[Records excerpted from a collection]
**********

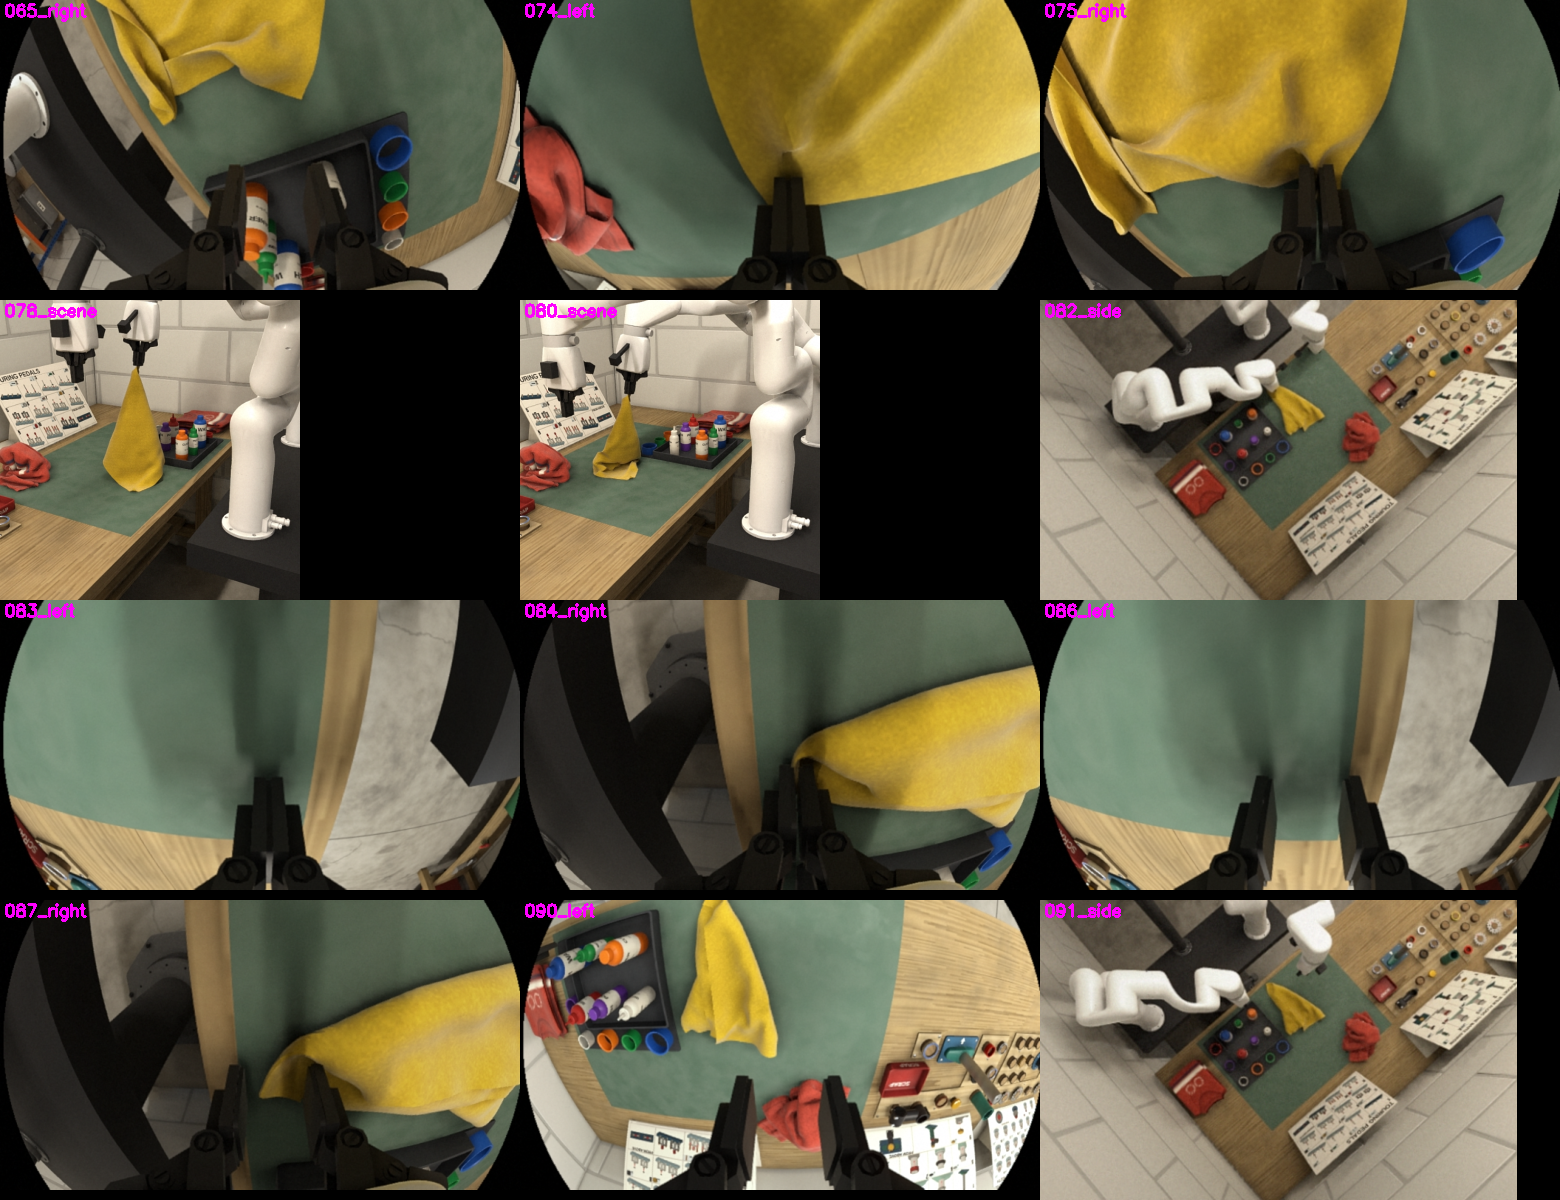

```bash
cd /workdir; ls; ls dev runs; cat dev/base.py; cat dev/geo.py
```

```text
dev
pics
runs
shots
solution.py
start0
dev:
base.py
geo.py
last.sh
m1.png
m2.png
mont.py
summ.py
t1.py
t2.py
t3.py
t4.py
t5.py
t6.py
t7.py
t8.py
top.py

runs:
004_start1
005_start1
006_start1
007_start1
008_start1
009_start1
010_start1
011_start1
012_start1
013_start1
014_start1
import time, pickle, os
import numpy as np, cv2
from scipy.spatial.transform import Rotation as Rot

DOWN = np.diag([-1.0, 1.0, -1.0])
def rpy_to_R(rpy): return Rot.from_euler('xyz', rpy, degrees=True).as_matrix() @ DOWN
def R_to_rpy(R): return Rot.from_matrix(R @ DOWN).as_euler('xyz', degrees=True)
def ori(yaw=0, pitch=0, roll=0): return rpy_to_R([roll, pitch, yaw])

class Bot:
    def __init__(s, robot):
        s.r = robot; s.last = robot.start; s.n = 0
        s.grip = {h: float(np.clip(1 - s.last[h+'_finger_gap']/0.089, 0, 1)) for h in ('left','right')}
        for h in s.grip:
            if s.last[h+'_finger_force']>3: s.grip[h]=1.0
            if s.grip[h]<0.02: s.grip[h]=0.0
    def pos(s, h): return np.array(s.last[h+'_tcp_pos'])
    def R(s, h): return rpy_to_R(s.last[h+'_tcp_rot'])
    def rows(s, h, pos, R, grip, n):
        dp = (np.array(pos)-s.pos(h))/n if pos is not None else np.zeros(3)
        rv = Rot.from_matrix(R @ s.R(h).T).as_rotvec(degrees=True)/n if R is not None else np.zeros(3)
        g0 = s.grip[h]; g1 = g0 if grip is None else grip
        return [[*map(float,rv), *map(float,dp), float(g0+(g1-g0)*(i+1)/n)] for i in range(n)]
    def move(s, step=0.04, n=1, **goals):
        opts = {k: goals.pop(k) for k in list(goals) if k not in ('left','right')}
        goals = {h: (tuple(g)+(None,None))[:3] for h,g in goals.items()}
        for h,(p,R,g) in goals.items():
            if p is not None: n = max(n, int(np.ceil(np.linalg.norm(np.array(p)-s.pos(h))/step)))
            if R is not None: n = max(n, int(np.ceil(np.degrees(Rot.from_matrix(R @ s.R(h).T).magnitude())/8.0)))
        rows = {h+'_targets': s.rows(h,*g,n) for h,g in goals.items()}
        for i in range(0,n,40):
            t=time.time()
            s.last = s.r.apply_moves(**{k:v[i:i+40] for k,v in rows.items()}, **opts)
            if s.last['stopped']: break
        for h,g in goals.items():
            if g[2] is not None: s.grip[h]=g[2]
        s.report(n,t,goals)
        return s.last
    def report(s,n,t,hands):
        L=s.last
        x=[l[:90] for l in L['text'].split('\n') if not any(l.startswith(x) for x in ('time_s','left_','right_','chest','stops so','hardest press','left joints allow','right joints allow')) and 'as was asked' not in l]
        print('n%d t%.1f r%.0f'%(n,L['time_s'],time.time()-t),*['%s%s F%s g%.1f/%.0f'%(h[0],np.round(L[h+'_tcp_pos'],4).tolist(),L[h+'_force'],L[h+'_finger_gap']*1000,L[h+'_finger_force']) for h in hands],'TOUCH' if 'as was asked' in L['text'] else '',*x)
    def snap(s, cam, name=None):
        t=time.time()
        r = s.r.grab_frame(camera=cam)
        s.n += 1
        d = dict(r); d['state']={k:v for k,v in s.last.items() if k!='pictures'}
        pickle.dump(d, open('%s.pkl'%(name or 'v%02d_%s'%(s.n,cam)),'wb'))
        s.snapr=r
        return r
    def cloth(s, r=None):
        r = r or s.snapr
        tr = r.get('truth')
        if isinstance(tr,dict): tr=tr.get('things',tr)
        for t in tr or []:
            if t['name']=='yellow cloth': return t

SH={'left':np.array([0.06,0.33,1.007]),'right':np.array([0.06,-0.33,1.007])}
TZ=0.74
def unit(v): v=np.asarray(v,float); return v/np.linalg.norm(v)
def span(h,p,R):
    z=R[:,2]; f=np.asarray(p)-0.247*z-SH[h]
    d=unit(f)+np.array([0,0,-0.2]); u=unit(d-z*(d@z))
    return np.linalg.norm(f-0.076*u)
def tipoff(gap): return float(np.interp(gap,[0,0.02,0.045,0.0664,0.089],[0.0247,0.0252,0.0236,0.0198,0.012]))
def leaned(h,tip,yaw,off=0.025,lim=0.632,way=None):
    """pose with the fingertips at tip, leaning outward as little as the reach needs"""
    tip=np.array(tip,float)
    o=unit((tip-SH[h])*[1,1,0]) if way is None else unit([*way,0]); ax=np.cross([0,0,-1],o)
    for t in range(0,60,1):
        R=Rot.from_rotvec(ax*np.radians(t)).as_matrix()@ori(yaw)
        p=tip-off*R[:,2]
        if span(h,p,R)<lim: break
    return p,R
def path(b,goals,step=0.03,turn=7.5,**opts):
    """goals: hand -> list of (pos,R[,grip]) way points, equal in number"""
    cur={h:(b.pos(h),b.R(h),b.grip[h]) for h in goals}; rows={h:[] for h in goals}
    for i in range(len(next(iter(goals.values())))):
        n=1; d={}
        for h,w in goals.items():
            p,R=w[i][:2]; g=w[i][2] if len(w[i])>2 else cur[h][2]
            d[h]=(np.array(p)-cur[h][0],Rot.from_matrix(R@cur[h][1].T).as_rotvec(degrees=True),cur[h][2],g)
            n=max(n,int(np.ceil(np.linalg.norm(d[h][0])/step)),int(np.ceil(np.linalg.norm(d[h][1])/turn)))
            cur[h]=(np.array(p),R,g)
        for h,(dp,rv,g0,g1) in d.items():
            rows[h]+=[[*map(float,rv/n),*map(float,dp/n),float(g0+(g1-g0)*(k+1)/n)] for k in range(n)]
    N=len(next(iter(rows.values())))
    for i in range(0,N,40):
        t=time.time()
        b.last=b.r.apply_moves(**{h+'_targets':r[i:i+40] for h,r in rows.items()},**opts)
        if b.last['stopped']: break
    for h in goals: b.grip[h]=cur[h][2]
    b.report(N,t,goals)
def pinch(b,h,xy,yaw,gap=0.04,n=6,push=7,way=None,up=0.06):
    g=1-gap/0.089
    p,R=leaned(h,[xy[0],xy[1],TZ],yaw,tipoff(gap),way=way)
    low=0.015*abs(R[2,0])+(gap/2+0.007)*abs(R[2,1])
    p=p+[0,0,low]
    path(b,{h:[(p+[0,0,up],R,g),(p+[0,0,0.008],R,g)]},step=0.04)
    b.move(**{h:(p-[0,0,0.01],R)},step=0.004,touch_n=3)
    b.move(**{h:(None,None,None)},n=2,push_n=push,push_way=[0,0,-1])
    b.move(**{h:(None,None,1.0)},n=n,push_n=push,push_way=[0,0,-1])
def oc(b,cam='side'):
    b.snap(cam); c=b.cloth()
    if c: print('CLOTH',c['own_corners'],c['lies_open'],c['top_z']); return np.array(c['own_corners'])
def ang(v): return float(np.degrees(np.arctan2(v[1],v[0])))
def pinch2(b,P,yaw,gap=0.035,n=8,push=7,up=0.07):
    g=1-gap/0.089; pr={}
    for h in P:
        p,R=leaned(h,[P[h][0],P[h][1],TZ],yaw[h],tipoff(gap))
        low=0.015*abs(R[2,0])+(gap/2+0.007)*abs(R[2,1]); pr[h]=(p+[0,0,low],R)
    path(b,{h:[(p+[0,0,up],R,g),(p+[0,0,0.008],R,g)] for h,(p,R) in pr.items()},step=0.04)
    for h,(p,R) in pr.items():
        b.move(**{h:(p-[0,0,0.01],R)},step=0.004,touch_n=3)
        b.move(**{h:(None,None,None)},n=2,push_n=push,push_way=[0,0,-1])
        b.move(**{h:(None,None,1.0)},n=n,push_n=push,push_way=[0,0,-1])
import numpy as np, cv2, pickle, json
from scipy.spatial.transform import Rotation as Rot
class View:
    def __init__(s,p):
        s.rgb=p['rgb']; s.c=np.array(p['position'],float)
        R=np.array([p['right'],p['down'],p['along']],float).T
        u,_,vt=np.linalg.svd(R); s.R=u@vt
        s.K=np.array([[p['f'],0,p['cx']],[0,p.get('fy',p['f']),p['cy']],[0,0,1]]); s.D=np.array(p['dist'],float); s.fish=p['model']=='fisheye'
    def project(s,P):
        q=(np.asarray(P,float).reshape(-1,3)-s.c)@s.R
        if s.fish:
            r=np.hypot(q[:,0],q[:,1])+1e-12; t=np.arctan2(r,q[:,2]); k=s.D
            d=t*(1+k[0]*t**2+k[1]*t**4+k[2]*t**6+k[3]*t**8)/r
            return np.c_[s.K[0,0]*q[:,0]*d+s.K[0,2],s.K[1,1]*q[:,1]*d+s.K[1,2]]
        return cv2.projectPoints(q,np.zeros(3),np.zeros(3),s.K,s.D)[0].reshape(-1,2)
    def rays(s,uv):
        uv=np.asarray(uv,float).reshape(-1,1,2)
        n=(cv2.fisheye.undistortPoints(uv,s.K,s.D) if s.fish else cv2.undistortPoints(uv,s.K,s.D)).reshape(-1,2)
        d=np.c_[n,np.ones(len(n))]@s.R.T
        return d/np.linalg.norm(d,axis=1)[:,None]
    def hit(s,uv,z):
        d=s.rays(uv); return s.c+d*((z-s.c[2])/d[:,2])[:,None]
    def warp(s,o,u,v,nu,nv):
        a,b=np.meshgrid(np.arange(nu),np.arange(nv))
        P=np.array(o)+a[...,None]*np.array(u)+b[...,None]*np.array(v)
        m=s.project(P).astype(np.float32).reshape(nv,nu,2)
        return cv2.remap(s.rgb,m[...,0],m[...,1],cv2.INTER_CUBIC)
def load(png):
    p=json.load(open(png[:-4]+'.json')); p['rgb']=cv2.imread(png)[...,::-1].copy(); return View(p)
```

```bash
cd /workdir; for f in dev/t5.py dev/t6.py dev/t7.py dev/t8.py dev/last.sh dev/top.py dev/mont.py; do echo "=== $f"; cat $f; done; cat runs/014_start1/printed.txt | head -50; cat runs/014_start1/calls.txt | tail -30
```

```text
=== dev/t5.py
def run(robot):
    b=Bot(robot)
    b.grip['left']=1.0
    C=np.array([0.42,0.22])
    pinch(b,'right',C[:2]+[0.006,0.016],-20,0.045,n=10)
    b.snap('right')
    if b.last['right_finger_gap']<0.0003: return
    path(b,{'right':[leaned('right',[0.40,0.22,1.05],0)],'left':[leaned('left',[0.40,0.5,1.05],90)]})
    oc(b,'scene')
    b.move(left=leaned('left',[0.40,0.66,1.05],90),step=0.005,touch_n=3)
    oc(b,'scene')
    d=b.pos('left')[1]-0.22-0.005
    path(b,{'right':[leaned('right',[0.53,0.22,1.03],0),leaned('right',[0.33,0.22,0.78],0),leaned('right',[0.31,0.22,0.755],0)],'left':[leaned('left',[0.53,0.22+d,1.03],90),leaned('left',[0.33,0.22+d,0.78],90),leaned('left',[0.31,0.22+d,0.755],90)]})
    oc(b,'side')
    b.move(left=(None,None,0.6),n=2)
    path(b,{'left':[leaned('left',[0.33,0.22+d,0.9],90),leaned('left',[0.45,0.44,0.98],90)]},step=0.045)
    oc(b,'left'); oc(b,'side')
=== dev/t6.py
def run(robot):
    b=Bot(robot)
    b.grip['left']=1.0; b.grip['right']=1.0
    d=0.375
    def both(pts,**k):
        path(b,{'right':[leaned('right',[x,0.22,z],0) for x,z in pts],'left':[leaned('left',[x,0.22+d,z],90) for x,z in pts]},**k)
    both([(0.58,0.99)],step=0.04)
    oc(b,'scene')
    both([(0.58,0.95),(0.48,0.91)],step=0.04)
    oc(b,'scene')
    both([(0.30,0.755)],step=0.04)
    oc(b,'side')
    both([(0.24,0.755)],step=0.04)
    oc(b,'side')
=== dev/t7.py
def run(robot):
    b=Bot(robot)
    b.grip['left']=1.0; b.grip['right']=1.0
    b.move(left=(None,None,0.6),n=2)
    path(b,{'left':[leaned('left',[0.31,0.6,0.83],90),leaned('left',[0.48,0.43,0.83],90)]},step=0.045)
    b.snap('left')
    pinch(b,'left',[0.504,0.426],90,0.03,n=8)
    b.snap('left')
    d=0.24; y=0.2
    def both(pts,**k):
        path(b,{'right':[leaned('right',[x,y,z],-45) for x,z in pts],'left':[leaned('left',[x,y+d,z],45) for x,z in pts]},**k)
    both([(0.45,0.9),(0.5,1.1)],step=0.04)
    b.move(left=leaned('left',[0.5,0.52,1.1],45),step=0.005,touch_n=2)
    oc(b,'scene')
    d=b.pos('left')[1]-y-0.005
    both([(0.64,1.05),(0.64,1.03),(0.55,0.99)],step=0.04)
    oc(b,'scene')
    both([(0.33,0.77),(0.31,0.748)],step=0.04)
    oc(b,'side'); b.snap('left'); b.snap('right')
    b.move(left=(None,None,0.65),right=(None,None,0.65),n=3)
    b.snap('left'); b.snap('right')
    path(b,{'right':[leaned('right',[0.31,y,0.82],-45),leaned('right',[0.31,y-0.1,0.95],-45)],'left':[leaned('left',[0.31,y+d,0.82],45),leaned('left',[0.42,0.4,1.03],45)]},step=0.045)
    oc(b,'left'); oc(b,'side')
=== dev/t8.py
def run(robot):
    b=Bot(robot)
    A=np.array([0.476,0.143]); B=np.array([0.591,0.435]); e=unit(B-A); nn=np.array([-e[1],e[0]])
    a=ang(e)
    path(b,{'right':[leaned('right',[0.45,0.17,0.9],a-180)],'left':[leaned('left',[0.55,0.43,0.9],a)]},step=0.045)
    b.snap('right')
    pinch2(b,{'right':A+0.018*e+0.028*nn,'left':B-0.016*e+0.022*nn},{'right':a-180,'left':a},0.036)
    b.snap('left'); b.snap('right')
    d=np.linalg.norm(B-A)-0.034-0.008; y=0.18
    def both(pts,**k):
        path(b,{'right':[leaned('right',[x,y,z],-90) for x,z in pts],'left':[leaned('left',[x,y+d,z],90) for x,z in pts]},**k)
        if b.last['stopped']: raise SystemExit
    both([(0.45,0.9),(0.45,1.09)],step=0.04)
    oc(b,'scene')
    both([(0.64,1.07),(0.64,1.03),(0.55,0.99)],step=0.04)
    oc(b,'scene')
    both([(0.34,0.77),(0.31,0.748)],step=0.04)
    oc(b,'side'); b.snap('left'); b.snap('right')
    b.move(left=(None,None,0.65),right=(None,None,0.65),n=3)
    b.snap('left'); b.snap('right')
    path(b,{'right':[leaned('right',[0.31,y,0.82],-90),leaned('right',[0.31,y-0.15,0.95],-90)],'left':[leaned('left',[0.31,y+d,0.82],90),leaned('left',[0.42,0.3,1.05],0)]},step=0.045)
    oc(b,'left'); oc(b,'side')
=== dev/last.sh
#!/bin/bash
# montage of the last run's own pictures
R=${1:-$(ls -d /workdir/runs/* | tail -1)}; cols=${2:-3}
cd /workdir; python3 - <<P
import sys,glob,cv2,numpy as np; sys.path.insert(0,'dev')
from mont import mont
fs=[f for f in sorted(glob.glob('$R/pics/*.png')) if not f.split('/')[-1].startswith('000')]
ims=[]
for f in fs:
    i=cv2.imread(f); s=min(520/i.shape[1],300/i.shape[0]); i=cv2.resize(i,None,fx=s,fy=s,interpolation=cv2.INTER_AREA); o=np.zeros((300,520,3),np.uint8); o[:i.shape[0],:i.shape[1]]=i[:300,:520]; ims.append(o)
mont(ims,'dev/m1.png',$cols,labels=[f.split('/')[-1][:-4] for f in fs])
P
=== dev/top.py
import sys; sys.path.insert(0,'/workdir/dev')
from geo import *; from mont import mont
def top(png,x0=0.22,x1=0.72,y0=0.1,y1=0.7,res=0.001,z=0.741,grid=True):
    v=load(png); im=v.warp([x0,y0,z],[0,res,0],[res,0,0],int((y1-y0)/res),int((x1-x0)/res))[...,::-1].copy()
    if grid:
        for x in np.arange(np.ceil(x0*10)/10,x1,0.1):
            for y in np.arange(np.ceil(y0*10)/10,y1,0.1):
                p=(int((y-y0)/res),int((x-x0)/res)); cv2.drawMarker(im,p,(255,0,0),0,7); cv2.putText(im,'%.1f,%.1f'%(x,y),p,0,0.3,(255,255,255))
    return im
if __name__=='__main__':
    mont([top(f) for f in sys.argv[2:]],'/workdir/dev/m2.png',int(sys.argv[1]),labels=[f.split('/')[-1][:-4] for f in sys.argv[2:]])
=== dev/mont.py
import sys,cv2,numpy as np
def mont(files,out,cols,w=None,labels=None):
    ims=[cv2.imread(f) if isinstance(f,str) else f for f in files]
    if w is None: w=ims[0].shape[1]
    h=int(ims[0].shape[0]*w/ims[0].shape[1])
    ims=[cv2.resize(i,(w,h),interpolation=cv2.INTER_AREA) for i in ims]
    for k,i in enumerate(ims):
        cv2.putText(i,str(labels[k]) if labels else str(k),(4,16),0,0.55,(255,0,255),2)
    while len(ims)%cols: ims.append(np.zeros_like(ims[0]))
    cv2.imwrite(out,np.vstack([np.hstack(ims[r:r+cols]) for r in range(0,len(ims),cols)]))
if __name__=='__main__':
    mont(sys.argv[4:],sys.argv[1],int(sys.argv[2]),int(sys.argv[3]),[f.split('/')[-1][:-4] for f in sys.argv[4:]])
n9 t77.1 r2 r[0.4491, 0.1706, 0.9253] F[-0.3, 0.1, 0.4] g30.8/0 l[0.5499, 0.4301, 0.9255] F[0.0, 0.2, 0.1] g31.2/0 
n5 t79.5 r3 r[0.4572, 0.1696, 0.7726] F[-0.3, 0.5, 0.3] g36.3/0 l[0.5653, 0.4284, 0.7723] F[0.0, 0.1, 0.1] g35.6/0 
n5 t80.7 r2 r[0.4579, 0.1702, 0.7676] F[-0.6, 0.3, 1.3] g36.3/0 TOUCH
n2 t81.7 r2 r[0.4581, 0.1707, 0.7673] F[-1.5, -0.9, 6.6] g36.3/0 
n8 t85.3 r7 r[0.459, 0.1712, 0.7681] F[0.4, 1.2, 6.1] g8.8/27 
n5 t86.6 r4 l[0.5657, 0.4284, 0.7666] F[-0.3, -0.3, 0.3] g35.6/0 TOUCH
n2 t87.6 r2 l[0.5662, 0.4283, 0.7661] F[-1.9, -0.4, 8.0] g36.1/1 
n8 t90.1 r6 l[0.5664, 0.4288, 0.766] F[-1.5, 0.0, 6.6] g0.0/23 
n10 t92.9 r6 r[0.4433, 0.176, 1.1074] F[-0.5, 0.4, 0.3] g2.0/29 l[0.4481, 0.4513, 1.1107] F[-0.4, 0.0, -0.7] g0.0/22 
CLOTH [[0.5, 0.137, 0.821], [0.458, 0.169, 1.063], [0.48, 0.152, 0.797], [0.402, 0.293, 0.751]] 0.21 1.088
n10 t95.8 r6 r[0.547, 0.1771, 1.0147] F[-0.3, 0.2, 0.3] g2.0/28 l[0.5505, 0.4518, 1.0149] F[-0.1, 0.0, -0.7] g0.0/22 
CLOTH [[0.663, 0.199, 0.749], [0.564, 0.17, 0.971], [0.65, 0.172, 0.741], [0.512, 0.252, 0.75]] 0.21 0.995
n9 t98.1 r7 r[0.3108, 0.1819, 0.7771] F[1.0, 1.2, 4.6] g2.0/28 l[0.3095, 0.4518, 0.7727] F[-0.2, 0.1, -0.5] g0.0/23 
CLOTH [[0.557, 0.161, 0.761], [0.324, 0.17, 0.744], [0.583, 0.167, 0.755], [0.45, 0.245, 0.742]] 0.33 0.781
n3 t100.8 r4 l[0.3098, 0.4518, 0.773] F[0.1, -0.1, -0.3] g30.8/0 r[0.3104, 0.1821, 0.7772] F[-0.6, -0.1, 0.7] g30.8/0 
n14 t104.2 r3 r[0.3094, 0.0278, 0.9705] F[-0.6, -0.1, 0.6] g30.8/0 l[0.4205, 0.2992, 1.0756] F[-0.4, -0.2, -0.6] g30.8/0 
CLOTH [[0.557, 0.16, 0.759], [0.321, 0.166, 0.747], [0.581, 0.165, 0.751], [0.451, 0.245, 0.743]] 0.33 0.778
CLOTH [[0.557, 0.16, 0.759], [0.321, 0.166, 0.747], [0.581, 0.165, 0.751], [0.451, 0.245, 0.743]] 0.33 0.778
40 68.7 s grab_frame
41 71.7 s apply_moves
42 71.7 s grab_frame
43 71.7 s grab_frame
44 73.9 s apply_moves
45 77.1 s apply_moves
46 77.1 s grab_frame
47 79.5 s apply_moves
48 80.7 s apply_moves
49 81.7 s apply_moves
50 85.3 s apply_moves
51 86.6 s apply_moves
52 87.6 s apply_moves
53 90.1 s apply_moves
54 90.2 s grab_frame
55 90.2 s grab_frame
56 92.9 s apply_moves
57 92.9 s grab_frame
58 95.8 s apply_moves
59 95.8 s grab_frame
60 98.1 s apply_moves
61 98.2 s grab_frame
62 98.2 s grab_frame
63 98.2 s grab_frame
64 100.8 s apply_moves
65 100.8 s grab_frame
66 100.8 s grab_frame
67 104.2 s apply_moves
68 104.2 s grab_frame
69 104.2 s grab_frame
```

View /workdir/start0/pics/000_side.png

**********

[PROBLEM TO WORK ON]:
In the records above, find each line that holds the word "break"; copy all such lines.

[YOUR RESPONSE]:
            if s.last['stopped']: break
        if span(h,p,R)<lim: break
        if b.last['stopped']: break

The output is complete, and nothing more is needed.